The PP’s and Year 1’s get read picture books and I will show some of my favourites another time as I wanted to share the books I’m reading to the other grades.

Year 2 The Magic Finger by Roald Dahl.
I haven’t read a novel to Year 2 before as I wasn’t sure they would be able to hold onto the plot over a week but emboldened by last year’s success of “The One and Only Ivan” by Katharine Applegate (which I read to the Year 3’s during ICT/library) I decided to give it a go. They loved “The Magic Finger” and when we finished it this afternoon they requested “Charlie and the Chocolate Factory”.

Year 3 Charlie Burr and the Three Stolen Dollars by Sally Morgan
Great Australian novel and perfect for this age group. Fun to read out loud and a little bit naughty.
I’m hoping this will lead to the other books in the series being requested.

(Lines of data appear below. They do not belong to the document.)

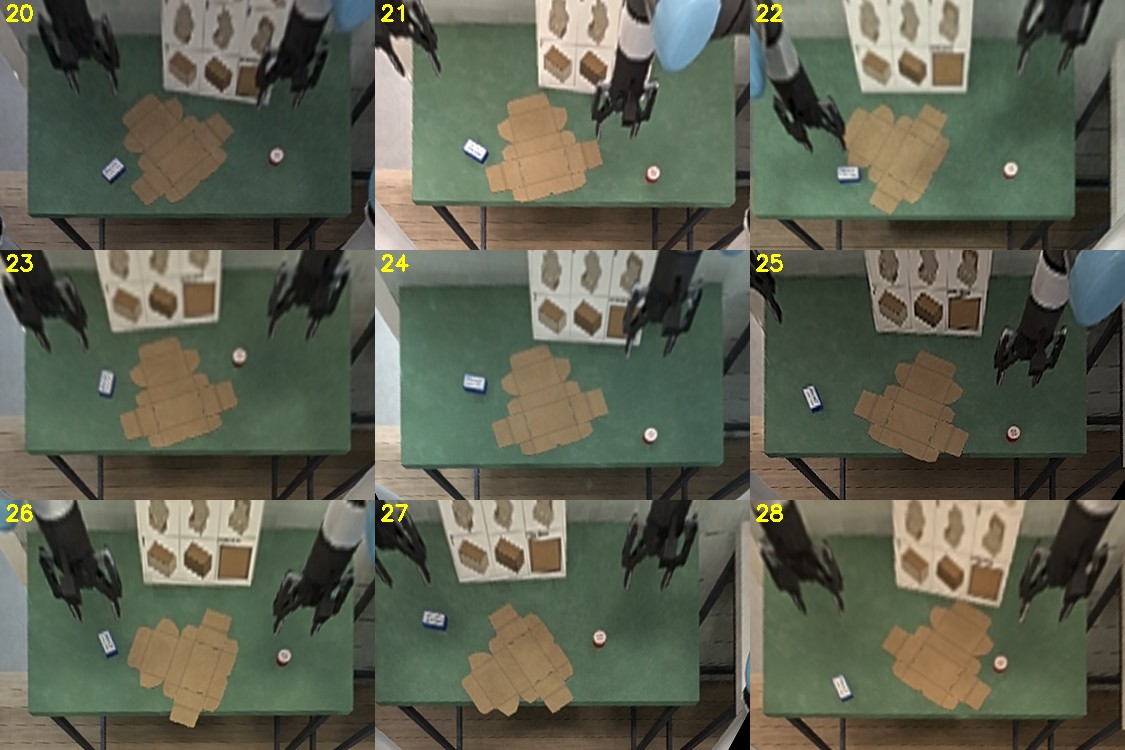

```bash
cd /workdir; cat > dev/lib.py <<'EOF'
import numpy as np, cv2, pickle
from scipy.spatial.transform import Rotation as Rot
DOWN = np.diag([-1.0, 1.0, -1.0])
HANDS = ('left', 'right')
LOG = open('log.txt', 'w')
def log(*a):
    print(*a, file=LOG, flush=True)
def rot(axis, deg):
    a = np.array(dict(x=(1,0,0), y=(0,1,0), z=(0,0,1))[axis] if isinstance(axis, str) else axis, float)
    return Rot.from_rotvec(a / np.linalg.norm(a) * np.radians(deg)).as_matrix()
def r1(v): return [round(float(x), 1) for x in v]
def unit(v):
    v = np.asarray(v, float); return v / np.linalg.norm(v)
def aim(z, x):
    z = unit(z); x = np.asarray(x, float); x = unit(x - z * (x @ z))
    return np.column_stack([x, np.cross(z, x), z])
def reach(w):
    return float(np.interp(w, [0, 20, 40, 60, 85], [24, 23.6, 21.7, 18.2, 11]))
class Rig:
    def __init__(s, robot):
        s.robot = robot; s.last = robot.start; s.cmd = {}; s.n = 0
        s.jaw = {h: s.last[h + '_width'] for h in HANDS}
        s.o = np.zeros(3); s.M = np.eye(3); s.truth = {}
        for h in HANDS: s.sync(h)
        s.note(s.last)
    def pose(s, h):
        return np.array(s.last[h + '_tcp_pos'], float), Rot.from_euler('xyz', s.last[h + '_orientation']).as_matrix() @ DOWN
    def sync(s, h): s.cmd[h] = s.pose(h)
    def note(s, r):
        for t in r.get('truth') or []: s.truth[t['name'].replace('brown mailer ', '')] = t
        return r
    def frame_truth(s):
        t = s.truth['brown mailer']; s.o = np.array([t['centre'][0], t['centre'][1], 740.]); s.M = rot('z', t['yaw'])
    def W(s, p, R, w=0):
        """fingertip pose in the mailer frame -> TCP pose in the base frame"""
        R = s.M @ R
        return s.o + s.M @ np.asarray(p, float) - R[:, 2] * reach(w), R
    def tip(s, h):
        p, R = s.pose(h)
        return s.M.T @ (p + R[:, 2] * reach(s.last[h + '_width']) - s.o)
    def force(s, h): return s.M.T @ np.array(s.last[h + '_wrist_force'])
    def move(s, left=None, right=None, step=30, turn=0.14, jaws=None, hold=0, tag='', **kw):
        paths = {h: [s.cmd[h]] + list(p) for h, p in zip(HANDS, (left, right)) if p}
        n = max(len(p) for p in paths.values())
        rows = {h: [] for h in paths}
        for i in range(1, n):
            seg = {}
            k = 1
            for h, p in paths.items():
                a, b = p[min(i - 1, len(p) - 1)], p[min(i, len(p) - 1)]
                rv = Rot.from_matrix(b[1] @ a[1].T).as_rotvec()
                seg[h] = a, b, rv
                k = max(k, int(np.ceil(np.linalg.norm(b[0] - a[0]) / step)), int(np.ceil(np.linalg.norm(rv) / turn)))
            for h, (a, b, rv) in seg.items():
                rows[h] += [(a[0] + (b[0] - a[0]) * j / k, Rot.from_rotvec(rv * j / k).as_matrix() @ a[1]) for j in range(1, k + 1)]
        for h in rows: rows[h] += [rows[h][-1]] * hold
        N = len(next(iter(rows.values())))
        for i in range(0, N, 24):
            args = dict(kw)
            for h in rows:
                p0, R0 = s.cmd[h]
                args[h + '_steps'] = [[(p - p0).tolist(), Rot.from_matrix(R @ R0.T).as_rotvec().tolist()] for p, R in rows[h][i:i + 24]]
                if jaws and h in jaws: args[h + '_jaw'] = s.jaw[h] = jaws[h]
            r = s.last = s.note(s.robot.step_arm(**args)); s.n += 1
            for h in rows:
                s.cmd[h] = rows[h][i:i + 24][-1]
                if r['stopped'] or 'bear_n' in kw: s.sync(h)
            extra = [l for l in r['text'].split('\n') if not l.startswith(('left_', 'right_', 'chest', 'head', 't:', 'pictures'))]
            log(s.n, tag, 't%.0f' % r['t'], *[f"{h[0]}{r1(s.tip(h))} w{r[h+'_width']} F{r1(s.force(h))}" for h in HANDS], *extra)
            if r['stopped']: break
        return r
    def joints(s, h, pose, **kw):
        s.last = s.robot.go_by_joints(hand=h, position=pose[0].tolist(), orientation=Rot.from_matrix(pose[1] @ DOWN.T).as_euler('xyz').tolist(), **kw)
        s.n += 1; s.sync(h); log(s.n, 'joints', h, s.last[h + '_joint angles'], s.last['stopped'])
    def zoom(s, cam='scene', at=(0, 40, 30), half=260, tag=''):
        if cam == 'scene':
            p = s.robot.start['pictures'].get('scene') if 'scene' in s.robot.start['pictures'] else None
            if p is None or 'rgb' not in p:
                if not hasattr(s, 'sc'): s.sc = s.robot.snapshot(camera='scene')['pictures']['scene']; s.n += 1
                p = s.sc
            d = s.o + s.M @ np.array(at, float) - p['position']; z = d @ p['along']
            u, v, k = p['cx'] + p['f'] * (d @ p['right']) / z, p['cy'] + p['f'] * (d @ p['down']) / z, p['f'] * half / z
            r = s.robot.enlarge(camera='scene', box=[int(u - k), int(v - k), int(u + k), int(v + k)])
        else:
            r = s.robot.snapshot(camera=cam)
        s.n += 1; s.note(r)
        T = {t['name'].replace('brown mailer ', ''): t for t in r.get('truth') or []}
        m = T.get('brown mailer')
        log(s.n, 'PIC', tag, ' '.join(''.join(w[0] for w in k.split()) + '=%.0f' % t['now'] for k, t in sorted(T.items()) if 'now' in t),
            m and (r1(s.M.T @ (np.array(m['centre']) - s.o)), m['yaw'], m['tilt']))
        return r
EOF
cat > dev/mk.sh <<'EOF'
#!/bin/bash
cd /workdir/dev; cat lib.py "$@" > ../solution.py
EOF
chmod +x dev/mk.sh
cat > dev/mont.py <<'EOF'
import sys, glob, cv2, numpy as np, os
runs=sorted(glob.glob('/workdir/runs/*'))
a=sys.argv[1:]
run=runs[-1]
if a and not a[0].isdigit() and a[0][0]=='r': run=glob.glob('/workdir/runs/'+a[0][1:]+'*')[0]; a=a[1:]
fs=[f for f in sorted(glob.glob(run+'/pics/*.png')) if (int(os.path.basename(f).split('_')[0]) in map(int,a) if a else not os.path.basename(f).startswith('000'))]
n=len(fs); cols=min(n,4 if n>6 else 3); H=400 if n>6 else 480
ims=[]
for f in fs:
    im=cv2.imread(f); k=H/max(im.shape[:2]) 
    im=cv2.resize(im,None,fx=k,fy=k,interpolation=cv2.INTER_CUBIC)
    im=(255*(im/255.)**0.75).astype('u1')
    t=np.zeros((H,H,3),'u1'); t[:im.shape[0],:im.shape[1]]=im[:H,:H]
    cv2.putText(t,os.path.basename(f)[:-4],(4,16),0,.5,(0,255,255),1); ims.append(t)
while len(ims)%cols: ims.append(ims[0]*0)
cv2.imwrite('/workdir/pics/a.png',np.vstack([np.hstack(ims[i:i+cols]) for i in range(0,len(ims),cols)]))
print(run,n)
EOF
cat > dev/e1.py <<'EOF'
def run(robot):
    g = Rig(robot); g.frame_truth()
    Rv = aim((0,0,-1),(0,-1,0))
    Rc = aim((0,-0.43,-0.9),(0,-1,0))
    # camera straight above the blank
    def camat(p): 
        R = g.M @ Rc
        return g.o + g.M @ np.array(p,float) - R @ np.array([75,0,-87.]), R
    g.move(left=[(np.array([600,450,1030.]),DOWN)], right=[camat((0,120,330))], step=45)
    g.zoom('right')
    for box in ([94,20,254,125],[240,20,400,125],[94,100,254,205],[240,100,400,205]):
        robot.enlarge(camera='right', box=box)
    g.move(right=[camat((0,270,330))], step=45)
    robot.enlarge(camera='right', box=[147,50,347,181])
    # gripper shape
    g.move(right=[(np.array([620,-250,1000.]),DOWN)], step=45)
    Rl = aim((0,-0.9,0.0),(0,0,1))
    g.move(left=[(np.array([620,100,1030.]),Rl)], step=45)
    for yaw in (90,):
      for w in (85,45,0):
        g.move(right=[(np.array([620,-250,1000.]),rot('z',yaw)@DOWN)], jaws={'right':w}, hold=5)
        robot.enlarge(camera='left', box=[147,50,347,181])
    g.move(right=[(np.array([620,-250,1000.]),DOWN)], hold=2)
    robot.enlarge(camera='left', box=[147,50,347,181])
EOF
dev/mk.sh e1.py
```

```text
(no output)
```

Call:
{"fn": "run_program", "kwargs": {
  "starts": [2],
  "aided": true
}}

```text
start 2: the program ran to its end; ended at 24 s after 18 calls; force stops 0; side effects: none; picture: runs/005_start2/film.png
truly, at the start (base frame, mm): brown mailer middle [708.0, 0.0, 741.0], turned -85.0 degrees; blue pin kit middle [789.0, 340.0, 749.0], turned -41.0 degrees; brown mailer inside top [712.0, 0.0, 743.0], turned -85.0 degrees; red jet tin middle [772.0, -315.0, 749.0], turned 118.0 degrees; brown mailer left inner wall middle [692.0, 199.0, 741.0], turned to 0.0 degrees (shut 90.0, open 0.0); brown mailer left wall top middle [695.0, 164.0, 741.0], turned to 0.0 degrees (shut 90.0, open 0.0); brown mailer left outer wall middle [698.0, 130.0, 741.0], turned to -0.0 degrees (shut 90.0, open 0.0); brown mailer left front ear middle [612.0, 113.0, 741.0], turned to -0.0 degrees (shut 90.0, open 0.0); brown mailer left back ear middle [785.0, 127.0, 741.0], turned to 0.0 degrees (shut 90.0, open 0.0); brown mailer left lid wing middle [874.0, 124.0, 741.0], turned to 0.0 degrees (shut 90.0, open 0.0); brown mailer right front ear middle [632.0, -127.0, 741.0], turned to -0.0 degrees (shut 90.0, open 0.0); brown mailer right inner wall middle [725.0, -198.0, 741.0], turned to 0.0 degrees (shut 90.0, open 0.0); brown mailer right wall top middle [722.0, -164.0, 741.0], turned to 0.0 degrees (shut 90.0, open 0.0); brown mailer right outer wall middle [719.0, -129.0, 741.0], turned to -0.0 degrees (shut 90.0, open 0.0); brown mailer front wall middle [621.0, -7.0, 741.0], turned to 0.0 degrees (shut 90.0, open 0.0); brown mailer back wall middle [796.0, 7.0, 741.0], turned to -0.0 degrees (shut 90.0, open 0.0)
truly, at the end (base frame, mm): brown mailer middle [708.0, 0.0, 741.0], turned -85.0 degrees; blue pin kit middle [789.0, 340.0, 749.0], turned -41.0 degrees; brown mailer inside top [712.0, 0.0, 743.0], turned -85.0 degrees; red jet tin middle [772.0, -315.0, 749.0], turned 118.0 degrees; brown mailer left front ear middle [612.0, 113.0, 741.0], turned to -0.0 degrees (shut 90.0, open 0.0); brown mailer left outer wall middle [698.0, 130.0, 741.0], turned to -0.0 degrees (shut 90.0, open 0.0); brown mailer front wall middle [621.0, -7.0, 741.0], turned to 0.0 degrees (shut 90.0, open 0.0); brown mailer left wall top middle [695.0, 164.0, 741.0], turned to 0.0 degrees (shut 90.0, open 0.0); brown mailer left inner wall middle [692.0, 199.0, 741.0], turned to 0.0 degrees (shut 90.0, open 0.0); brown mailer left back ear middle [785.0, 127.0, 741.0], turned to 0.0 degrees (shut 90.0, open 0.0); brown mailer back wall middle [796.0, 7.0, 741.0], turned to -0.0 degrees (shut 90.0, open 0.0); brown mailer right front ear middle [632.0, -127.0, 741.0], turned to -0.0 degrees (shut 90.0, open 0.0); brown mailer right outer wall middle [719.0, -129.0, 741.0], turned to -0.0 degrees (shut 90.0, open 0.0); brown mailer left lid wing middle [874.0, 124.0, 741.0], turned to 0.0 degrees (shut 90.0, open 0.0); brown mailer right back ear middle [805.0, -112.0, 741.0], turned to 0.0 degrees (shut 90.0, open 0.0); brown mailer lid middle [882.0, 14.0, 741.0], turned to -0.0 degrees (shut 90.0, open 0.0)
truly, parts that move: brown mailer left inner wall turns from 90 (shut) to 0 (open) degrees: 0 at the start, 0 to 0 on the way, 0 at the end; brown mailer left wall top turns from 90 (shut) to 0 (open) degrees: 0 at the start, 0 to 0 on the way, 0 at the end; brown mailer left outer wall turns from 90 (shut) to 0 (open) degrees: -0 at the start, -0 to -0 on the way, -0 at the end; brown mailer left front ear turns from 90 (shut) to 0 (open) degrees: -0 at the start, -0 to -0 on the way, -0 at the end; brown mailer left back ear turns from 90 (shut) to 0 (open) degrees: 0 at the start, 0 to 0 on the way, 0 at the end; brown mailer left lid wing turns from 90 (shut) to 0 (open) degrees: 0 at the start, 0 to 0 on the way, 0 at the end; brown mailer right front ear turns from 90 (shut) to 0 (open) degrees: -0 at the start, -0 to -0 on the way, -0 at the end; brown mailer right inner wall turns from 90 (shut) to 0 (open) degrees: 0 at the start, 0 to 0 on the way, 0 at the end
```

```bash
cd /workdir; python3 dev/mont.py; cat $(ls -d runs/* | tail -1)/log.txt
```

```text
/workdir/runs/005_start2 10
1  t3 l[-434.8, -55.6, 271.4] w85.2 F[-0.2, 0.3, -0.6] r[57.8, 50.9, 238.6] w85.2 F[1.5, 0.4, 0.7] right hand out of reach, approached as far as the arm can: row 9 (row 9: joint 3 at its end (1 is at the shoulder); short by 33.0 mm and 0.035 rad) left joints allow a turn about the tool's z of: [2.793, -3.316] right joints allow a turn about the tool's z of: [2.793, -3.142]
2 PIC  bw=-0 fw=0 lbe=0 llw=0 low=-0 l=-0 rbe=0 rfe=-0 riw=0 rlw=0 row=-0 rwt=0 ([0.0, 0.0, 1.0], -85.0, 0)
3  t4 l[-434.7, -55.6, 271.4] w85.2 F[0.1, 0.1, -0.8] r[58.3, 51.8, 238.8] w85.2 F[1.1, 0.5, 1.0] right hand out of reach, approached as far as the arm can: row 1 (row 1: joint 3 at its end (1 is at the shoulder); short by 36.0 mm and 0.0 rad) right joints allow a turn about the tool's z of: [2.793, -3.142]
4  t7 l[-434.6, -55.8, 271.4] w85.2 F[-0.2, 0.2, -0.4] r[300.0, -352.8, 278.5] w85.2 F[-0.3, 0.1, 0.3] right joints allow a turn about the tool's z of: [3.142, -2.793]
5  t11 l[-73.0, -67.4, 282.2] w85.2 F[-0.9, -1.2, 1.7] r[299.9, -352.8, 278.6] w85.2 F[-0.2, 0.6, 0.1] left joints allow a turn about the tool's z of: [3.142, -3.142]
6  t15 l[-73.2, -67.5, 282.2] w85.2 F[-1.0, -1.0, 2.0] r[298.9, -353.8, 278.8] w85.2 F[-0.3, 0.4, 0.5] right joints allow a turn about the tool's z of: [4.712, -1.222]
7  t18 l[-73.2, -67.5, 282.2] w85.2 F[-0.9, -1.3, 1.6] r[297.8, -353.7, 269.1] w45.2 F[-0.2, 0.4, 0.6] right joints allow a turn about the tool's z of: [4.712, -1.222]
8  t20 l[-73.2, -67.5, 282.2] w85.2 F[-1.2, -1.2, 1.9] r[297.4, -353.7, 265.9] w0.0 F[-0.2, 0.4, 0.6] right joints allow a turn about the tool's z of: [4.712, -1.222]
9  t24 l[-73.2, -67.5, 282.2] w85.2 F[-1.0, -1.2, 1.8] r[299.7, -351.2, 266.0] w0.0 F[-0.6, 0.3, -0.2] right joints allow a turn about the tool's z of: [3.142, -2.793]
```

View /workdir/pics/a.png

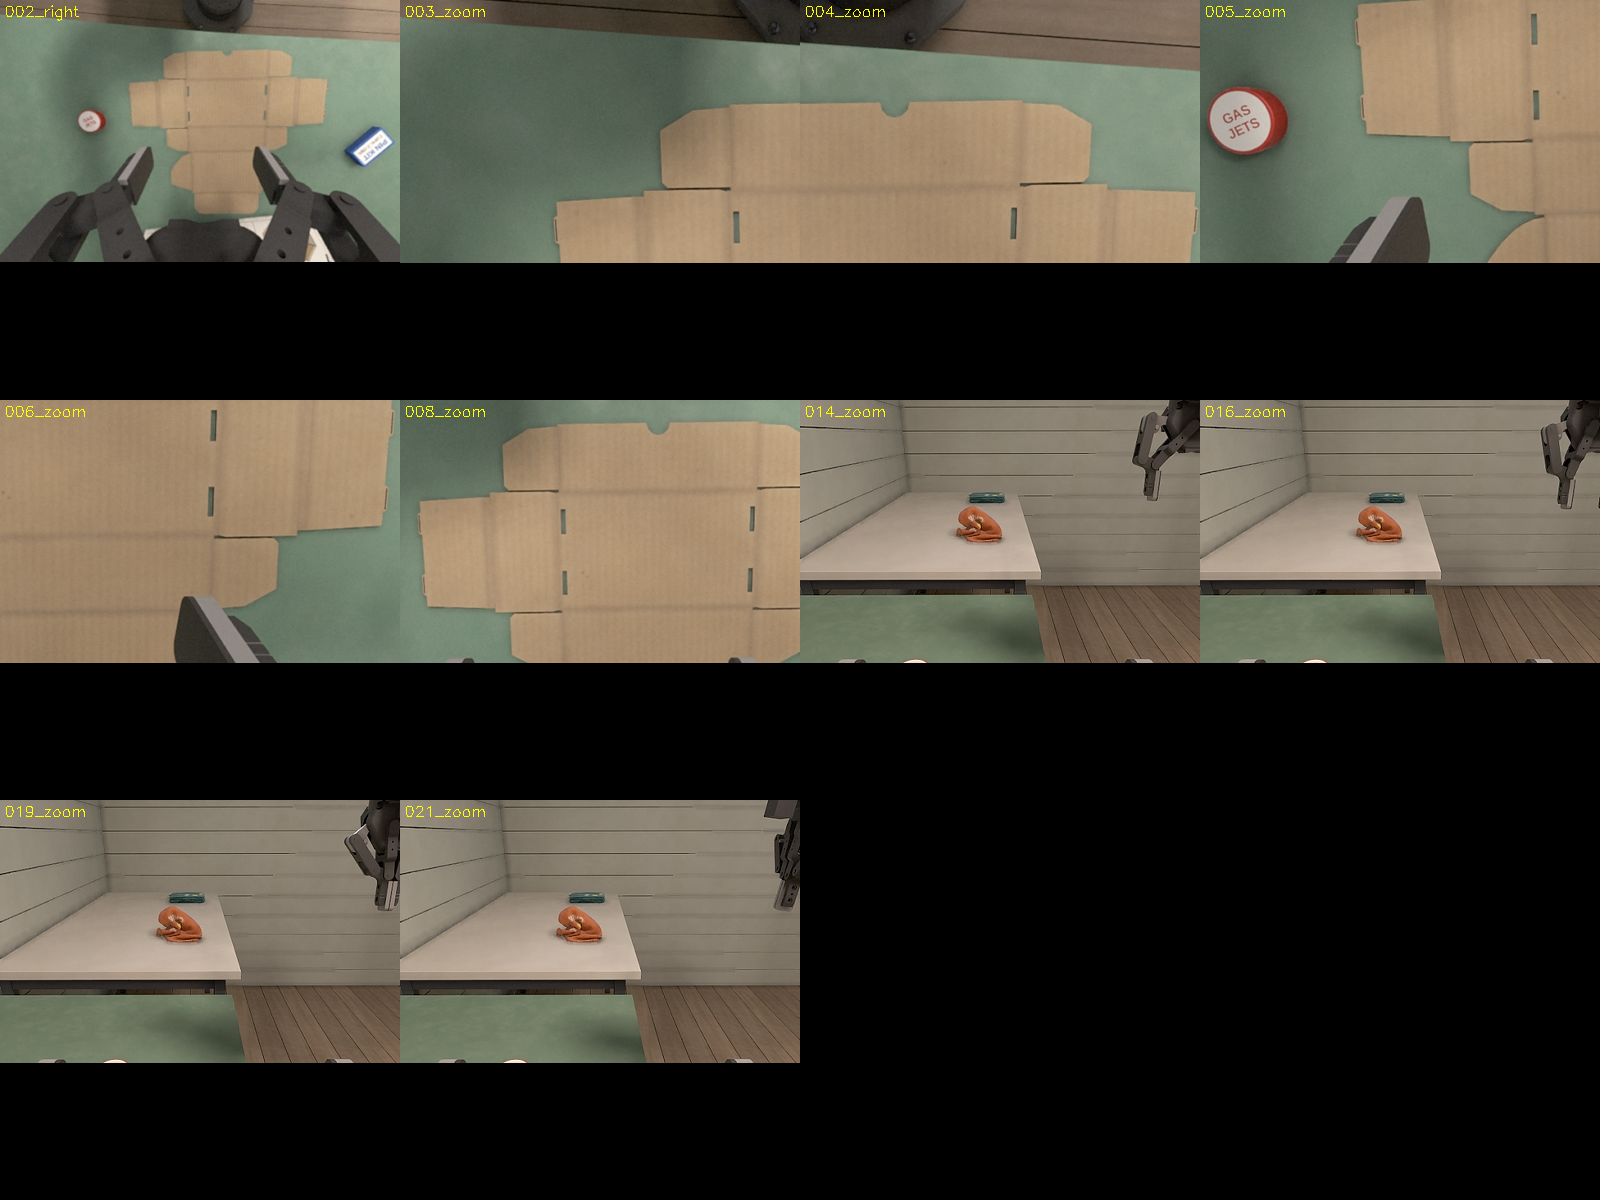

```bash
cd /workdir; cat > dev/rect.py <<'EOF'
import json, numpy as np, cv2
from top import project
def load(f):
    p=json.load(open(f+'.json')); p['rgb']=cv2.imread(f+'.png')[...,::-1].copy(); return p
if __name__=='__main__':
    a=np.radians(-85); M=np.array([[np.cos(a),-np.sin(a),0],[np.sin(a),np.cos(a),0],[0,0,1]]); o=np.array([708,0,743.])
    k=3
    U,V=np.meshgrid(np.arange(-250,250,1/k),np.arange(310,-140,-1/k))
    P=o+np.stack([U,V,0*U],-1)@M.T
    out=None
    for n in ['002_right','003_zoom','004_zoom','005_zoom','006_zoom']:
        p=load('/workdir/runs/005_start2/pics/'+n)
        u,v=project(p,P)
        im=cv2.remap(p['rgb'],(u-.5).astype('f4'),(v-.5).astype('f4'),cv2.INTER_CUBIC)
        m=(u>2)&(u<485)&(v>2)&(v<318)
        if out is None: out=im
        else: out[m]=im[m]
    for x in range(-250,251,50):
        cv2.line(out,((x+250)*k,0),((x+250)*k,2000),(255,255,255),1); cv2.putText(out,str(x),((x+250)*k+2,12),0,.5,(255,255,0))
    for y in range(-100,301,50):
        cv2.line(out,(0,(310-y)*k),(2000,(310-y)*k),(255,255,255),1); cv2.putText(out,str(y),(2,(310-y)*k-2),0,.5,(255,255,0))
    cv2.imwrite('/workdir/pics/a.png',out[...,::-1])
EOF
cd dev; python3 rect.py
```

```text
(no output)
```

Year 4 Bartlett and the Ice Voyage by Odo Hirsch.
An oldie but a goodie, full of rich vocabulary. This starts off a but slowly but with good voice acting is an interesting read.

Year 5 Cairo Jim and The Sacred Alabastron of Chronos by Geoffrey McSkimming
Also an oldie but with links to Ancient Greek mythology. Percy Jackson isn’t the only character dealing with mythical characters. A book that requires courage to read out loud as a macaw is one of the main characters. Lots of ‘Raark’

Year 6 Percy Jackson and the Lightning Thief by Rick Riordan
I was really looking forward to this but as a read out loud it is not as successful as I’d like. I find the conversation a bit clumsy, however, the students are still happy to listen. One student couldn’t wait to find out and bought the books.

Year 7 The False Prince by Jennifer Neilsen
This absolute gem was brought to my attention by my Teacher Librarian friends on Twitter. I’m really enjoying this read as the dialogue reads well and the characters are nicely drawn by the author. One student has held off from reading the sequel. Seeing him intently listening is a great reward.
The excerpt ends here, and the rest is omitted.